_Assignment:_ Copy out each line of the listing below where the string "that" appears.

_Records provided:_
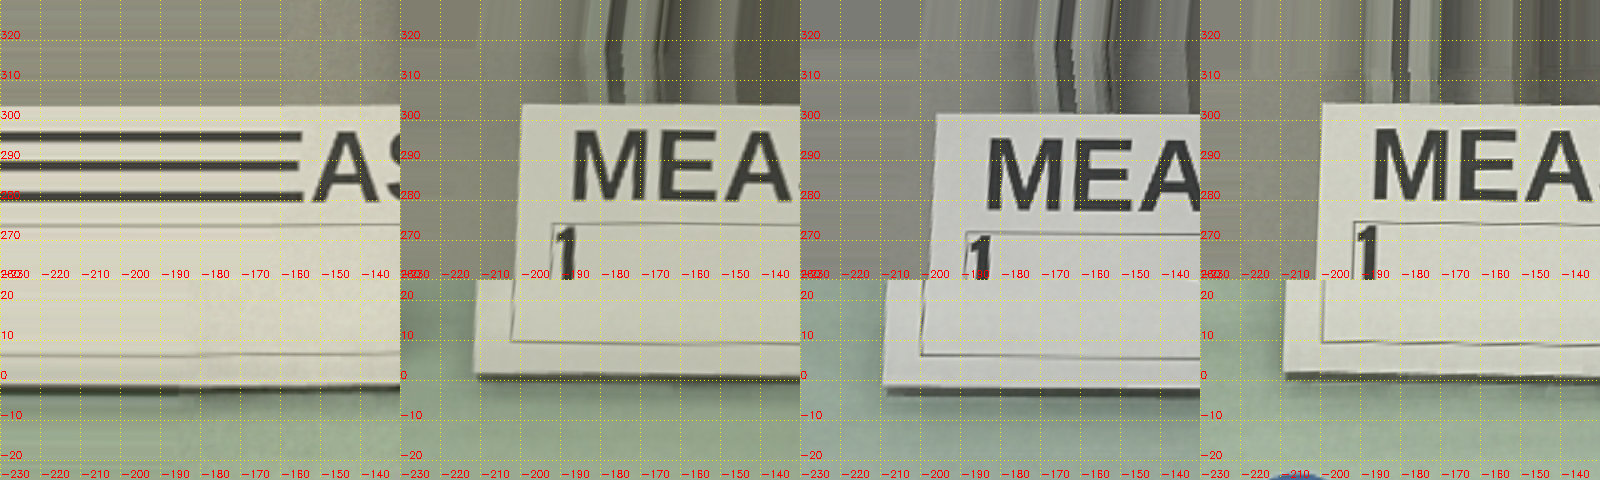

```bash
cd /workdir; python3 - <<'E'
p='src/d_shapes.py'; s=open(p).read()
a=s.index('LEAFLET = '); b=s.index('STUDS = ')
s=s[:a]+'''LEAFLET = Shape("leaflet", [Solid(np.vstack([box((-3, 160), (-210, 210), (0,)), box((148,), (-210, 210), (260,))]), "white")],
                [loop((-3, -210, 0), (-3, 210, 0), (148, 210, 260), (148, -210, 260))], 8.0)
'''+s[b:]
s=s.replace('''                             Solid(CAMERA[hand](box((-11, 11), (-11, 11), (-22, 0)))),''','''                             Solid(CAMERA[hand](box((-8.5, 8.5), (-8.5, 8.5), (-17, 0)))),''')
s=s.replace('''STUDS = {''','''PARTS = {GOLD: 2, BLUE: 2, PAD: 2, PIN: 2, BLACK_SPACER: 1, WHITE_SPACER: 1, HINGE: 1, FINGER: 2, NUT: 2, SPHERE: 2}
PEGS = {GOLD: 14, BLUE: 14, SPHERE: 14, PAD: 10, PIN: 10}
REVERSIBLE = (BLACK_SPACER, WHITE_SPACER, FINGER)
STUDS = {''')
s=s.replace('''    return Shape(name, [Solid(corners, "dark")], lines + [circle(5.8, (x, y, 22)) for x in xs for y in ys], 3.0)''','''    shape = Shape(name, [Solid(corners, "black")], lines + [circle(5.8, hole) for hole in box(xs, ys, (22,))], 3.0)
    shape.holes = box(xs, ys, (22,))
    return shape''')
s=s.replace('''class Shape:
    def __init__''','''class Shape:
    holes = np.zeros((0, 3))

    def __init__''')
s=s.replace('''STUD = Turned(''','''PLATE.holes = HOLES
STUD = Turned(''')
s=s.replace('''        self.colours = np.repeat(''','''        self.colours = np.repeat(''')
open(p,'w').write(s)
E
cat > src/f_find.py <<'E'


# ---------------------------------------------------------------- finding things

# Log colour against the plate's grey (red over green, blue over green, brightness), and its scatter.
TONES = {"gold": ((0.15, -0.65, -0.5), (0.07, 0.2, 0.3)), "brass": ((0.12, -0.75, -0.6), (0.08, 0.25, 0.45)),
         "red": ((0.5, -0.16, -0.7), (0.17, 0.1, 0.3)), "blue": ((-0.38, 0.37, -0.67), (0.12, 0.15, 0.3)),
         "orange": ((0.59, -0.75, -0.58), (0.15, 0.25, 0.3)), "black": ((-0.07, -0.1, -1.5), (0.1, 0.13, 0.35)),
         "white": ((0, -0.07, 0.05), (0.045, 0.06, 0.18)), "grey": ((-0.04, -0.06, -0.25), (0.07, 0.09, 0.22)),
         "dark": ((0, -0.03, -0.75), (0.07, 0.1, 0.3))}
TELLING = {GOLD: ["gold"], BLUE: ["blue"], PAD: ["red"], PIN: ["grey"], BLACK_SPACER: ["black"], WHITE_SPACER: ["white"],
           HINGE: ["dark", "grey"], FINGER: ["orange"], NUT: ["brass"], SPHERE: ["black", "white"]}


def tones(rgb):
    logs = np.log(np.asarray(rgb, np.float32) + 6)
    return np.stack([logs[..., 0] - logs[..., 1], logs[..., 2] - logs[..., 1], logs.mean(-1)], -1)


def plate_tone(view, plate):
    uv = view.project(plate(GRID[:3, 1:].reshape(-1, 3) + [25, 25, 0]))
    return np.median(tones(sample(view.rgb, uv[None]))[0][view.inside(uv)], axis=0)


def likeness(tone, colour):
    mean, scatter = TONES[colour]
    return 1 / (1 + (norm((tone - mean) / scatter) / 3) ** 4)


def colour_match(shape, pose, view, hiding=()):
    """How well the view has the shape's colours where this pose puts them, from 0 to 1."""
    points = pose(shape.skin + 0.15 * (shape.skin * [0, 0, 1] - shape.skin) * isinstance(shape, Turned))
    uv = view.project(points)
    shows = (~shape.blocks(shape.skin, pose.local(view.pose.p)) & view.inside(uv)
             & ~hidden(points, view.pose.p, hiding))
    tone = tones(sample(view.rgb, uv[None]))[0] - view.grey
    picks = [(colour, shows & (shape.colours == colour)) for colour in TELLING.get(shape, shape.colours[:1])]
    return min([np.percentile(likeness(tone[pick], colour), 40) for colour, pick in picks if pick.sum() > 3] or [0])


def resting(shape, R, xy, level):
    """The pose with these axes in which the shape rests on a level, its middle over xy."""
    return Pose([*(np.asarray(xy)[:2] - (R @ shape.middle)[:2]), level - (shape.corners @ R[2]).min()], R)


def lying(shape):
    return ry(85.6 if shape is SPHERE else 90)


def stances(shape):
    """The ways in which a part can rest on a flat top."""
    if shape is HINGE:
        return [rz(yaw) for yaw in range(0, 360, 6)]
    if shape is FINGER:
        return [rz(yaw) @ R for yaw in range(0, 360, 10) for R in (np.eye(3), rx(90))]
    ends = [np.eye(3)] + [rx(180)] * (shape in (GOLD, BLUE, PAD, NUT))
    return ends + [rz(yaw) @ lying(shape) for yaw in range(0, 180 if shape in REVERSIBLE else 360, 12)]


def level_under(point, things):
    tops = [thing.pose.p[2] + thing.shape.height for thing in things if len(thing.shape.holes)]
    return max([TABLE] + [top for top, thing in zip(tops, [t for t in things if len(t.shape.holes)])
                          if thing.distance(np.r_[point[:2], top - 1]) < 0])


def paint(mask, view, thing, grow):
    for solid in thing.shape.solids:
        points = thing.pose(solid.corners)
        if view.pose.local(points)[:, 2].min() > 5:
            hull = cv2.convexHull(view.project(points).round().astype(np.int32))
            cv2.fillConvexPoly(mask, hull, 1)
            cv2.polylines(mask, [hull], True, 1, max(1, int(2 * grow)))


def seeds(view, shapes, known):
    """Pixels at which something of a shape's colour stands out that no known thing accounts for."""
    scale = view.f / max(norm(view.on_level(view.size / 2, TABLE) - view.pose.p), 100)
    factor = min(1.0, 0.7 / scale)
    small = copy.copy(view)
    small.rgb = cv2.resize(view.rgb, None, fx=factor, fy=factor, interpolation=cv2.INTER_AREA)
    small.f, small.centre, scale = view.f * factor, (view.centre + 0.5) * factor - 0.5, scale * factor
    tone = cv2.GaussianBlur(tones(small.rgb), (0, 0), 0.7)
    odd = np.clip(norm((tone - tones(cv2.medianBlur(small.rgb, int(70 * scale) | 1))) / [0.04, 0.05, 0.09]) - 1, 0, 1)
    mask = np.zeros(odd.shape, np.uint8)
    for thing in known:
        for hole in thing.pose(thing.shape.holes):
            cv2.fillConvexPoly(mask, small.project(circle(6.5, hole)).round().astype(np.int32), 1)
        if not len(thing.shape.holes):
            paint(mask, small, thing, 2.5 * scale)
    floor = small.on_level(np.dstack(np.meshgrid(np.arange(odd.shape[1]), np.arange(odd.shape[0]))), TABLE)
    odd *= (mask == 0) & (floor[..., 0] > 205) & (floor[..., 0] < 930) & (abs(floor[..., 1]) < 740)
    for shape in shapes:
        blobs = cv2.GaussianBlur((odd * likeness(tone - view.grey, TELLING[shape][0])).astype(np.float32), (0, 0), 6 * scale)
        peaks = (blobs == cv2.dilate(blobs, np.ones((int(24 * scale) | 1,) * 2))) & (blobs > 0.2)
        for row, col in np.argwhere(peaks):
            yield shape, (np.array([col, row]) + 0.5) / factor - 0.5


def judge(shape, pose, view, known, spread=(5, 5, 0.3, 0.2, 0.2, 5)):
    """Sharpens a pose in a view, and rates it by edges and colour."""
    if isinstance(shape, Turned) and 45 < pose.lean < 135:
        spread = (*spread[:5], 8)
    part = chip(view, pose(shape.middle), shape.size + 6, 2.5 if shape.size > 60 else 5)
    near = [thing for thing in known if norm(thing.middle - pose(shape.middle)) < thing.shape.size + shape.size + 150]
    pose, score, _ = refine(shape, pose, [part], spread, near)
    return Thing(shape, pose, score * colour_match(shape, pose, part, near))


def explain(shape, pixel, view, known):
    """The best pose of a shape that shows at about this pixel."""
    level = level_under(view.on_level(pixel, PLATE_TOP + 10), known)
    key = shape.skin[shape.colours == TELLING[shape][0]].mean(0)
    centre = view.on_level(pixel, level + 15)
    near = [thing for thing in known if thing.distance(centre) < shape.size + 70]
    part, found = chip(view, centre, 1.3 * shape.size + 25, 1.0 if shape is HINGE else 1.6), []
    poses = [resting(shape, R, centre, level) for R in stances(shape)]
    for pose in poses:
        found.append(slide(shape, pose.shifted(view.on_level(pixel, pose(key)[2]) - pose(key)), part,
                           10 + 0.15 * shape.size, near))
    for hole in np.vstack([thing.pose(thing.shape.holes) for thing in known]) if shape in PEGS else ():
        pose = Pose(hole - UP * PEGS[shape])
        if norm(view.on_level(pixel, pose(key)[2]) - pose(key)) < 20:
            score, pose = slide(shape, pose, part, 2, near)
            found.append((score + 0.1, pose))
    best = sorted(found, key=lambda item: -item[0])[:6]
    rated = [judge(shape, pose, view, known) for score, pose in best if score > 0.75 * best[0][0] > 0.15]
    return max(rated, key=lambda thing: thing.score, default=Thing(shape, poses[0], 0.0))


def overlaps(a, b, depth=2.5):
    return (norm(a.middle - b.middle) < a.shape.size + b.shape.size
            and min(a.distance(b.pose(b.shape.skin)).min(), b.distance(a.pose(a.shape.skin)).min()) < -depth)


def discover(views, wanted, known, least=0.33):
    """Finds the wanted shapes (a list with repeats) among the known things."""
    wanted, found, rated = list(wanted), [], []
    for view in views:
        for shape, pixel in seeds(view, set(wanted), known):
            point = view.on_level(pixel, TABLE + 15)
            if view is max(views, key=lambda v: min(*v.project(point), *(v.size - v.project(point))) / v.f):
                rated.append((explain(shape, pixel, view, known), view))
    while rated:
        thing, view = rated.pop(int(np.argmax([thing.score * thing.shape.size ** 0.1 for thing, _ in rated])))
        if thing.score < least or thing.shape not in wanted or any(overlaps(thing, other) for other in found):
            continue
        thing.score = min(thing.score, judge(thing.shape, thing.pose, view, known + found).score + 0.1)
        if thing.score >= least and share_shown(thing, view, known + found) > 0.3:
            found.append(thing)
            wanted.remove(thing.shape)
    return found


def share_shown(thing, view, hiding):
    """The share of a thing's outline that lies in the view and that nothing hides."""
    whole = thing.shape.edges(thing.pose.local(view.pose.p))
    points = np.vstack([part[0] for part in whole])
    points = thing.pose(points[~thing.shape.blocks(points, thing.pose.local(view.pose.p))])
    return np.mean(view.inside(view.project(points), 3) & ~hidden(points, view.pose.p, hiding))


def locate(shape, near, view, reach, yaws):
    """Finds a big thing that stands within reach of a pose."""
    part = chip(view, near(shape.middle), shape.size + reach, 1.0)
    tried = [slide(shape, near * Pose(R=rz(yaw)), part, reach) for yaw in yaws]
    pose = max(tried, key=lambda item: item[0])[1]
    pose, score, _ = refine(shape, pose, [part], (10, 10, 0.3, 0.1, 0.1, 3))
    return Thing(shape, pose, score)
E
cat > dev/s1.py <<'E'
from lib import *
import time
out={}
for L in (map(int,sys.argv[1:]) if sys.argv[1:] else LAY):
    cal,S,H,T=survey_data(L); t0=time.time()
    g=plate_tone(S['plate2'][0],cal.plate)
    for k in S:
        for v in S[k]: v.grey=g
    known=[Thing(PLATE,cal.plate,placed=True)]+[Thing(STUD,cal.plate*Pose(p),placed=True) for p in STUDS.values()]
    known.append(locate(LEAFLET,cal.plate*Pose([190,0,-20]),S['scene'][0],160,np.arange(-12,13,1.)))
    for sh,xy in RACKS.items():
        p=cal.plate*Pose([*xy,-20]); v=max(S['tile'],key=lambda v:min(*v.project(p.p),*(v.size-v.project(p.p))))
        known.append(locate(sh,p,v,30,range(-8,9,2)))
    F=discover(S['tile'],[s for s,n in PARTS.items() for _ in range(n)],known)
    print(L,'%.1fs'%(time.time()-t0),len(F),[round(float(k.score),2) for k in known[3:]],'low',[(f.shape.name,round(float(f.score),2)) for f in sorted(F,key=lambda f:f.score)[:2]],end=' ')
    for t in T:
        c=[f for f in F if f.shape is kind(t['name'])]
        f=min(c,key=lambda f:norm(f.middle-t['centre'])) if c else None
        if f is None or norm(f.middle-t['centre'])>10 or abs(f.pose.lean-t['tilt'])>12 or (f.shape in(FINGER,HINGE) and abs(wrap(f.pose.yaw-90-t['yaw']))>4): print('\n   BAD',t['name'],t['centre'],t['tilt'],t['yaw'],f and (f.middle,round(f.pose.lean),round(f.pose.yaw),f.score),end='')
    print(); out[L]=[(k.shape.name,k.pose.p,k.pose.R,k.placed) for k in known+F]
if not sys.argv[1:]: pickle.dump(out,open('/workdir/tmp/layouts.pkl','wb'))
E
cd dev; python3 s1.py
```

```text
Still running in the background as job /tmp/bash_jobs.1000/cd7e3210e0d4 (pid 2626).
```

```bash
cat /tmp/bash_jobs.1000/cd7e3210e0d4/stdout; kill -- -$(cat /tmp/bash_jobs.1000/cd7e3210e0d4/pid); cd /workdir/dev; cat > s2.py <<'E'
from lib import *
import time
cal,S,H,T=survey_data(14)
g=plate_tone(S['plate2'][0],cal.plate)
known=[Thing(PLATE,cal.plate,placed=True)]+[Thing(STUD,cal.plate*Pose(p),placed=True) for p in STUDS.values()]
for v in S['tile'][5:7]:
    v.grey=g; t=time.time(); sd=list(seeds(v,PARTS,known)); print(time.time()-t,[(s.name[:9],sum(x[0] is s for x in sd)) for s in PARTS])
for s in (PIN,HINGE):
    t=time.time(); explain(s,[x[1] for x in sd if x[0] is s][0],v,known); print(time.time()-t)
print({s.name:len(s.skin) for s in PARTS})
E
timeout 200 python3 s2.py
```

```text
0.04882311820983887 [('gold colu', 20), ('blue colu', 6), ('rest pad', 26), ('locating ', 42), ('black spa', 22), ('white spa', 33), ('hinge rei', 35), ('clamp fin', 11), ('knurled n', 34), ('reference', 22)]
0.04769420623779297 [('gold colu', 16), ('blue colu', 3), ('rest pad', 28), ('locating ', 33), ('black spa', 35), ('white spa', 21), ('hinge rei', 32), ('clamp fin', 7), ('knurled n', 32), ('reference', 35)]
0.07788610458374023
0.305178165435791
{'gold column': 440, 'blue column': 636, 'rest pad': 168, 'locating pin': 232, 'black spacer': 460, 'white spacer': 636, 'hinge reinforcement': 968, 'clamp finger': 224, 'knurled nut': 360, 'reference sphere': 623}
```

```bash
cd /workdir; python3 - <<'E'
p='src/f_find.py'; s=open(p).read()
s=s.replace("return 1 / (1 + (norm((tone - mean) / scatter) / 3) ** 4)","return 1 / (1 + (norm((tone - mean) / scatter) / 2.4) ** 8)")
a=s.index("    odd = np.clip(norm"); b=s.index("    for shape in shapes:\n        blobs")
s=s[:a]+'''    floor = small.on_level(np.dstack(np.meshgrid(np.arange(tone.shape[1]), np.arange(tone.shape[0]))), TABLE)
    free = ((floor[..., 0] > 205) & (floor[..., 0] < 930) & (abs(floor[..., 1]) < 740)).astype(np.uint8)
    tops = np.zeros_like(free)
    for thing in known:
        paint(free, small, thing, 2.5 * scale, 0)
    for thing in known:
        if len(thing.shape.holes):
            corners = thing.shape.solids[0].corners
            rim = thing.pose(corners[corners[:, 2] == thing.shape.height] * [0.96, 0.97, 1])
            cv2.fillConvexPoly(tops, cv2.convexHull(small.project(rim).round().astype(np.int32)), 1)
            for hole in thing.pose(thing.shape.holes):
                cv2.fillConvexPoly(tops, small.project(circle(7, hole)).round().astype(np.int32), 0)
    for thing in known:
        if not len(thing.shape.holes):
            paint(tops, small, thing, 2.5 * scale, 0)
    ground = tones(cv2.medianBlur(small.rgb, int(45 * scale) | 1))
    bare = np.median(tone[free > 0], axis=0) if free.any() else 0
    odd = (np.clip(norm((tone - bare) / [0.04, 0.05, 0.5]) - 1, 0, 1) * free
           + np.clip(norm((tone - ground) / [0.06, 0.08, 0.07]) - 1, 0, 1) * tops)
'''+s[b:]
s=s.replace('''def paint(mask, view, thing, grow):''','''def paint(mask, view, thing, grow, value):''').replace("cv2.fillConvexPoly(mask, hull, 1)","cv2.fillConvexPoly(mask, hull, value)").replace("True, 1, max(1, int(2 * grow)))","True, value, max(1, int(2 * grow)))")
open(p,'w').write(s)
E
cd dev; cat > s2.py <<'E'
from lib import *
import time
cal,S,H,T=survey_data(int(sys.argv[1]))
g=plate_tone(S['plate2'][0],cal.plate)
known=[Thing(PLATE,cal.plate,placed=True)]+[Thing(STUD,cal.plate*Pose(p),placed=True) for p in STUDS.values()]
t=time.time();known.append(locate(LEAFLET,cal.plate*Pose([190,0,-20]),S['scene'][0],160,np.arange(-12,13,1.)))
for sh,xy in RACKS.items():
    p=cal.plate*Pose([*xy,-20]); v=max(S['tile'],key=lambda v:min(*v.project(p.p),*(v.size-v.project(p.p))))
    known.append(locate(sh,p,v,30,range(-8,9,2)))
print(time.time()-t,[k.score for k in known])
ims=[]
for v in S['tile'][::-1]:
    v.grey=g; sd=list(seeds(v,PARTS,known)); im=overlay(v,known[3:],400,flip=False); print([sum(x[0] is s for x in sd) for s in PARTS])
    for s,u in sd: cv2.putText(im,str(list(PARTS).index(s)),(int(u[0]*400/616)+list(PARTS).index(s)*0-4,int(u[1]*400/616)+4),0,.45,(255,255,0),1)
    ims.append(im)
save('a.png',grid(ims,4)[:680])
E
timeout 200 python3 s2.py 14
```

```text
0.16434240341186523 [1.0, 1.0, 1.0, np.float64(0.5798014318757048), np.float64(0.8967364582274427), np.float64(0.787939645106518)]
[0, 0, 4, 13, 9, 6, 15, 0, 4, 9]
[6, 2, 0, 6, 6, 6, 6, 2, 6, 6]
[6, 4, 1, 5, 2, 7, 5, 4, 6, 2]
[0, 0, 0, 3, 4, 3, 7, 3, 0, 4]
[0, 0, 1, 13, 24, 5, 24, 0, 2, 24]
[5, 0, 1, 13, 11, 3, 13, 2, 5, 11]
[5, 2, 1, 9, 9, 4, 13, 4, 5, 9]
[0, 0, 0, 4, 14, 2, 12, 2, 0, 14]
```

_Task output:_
    """Pixels at which something of a shape's colour stands out that no known thing accounts for."""
    """The best pose of a shape that shows at about this pixel."""
    """The share of a thing's outline that lies in the view and that nothing hides."""
    """Finds a big thing that stands within reach of a pose."""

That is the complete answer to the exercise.